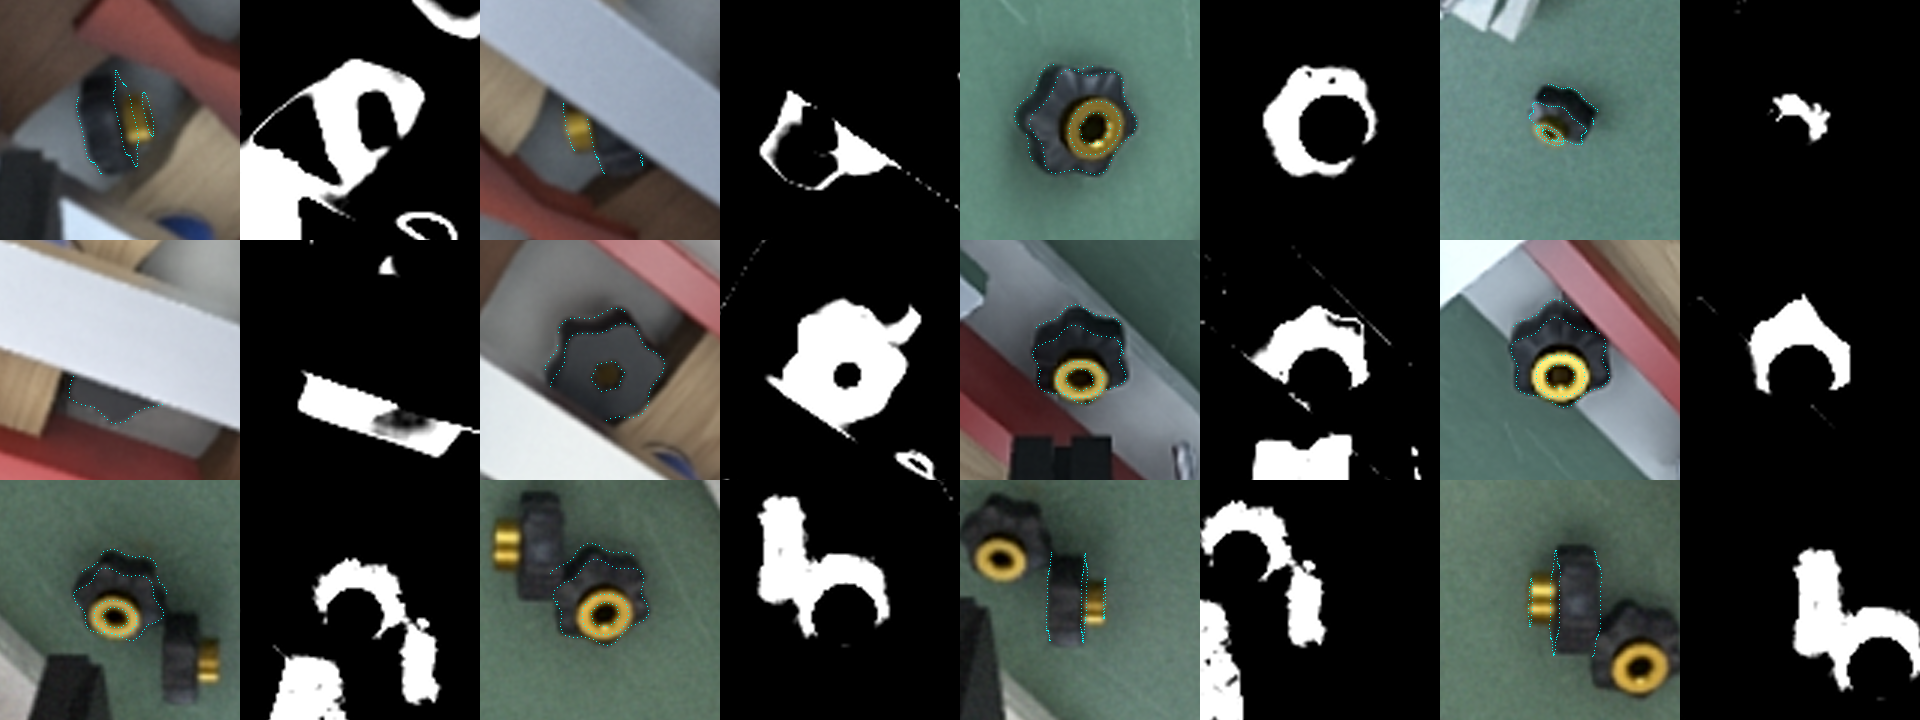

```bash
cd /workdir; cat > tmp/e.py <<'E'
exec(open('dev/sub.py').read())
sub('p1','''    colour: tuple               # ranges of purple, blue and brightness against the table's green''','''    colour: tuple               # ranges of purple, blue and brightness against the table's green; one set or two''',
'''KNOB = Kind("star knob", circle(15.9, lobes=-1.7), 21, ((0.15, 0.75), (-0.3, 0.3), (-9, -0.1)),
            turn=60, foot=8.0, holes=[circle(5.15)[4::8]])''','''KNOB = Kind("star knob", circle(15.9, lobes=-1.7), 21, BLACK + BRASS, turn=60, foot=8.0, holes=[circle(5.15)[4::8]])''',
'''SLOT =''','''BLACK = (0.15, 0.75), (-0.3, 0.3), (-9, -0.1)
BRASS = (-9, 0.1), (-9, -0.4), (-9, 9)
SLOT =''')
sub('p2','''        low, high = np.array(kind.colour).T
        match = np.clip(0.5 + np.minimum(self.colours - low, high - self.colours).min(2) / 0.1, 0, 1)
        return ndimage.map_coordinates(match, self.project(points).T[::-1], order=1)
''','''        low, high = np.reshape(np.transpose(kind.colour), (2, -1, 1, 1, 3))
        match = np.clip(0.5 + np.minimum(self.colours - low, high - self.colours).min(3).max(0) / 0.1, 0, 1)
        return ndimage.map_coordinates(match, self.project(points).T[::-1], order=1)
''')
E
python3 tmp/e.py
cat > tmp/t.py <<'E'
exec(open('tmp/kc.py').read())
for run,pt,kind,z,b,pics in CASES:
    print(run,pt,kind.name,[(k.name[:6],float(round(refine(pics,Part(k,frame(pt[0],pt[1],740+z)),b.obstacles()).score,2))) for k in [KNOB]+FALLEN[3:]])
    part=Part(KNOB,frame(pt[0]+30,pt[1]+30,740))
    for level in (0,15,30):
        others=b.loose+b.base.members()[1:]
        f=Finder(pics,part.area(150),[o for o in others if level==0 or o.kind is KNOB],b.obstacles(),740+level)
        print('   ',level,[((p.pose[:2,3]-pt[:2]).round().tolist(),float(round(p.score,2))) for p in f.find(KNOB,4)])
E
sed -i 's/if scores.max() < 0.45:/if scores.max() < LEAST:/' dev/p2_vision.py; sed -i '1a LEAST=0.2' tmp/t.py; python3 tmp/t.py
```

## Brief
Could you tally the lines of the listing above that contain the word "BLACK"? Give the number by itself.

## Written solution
2